In December 2019, the Setting Every Community Up For Retirement Enhancement (SECURE) Act was passed into law, making many substantial updates to long-standing retirement account rules. While one rule repealed the maximum age for making Traditional IRA contributions (as now IRA owners beyond age 70 1/2, and in fact of any age, are allowed to contribute to their accounts, as long as they have compensation [generally earned income] to contribute), another such rule was created that, in essence, limits the amount of Qualified Charitable Distributions (QCDs) a Traditional IRA account holder can make, depending on the cumulative amount of those post 70 1/2 deductible contributions claimed.
Qualified Charitable Distributions (QCDs) are tax-efficient methods of making charitable donations with funds from a Traditional IRA (or inherited Traditional IRA). Essentially, an account holder (or beneficiary) age 70 1/2 or older can transfer up to $100,000 each year directly to charity. While the distribution from the account can count toward the account holder’s annual RMD, it is not included as Adjusted Gross Income (AGI), and thus does not need to (and cannot) be included as a charitable gift itemized deduction, making it a ‘perfect’ pre-tax donation.
With the passage of the SECURE Act, however, IRA account owners must now reduce their intended QCDs by any contribution amounts made into their IRAs after age 70 1/2 (the age cap in place to make IRA contributions before passage of the SECURE Act), to the extent they have not already been used to reduce their QCD. In other words, IRA contributions made after age 70 1/2 cannot be turned around to be used as QCDs… and the rules effectively require a “LIFO” treatment that ensures post-age-70 1/2 contributions will first and foremost be used to reduce future QCDs.

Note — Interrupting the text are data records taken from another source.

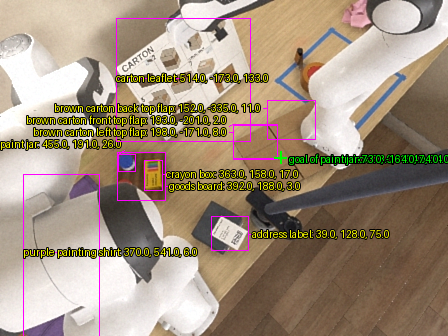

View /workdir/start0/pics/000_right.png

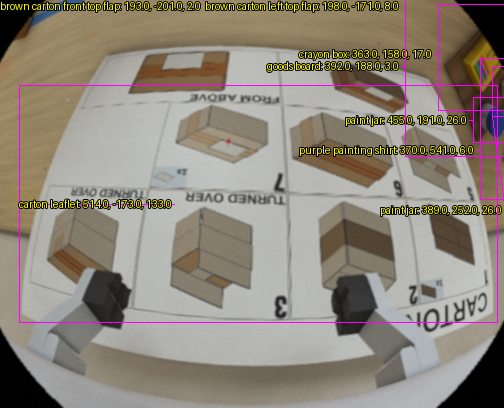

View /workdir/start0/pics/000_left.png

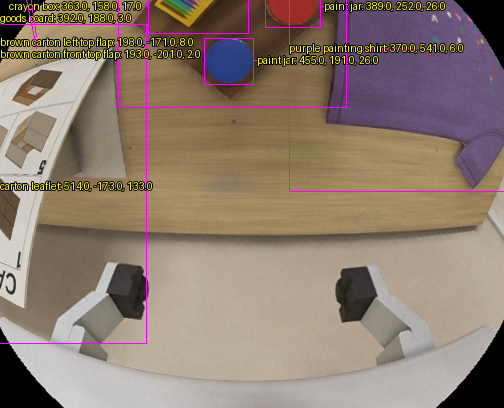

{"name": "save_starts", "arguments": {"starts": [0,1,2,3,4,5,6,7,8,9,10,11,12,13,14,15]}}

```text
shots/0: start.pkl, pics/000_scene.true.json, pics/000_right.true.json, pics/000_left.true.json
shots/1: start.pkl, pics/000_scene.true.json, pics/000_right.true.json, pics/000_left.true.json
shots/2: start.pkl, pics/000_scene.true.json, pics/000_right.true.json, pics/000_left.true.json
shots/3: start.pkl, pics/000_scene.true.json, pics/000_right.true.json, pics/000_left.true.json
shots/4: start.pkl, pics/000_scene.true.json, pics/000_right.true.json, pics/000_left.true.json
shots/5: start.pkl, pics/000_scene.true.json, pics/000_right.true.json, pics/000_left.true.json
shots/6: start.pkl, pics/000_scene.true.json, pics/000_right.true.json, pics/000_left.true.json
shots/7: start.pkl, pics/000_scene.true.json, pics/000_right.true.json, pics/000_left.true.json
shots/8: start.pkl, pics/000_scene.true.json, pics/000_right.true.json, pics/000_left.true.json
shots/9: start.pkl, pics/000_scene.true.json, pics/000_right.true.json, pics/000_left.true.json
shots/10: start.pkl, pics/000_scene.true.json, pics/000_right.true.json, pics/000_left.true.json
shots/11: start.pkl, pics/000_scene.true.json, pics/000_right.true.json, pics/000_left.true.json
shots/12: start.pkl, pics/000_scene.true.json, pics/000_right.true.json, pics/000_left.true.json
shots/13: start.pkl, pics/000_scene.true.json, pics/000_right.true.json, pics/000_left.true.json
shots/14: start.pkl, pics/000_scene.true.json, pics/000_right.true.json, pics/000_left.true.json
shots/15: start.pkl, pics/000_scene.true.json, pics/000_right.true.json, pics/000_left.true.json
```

Going forward, there are four steps used to calculate allowable QCDs (to account for the potential impact of post-age-70 1/2 contributions):
- Determine current-year distributions made and intended to be counted as QCDs;
- Calculate total remaining distributions to be denied QCD status (this includes any deductible Traditional IRA contributions made by the account owner after reaching age 70 1/2 minus any QCD amounts disallowed in prior years);
- Determine current-year distributions that will be denied QCD status (by identifying the lesser of the amount determined in steps 1 and 2); and
- Determine current-year distributions which will be treated as a QCD (by taking the amount from step 1 and subtracting the amount from step 3).
Presumably, this QCD ‘anti-abuse’ provision is meant to prevent individuals from deducting Traditional IRA contributions (above-the-line deductions that reduce a taxpayer’s AGI) and then donating those contributions on a pre-tax basis (as a QCD), particularly in scenarios where they otherwise were not itemizing deductions and could not have otherwise made a pre-tax charitable contribution.
Despite this new provision, though, financial advisors can use numerous strategies to help clients benefit from QCDs. For example, Traditional IRA contributions can be voluntarily removed if done by October 15th of the year following the year in which the contribution was made. Thus, an account holder who makes a contribution, who then decides they would instead prefer to make a QCD, can withdraw the contribution within the allowable timeframe, preventing any reduction to their QCD. Alternatively, married spouses who each have their own IRA account can choose to use one account to receive post-70 1/2 deductible contributions and the other to make QCDs. A third option would be for account holders to simply ‘burn’ through their post-70 1/2 contributions by making charitable donations from their IRAs that ‘use up’ QCD-disqualifying contributions as quickly as possible. While this means that taxable income will be reported for those account distributions, charitable gifts may be reported as itemized deductions, with future QCDs to be unaffected by these contribution amounts.
Some additional strategies available to advisors and their clients work to avoid the anti-abuse rule altogether. These include using other tax-efficient means to make charitable contributions (such as donating highly appreciated stock in a taxable account, which avoids potential capital gains taxes from selling the stock outright and, for those who itemize, allowing the contribution to be itemized as a charitable donation), contributing to employer-sponsored retirement plans (e.g., 401(k)s, and even SEP IRAs and SIMPLE IRAs) or Roth IRAs instead of Traditional IRAs (since contributions to Traditional IRAs only result in QCDs being denied), and choosing not to claim the deduction on Traditional IRA contributions (even if otherwise available) and deliberately making non-deductible contributions instead (to at least preserve the non-taxable treatment of those contributions for the future).
Ultimately, the key point is that the SECURE Act’s repeal of the age limit cap on Traditional IRA contributions has complicated the coordination of post-70 ½ contributions and QCDs with its introduction of the anti-abuse provision, which reduces allowable future QCDs by the amount of post-70 ½ IRA contributions. However, financial advisors can help their clients continue to make QCDs successfully with a range of planning strategies, some of which work with the anti-abuse provision, and some that avoid it altogether.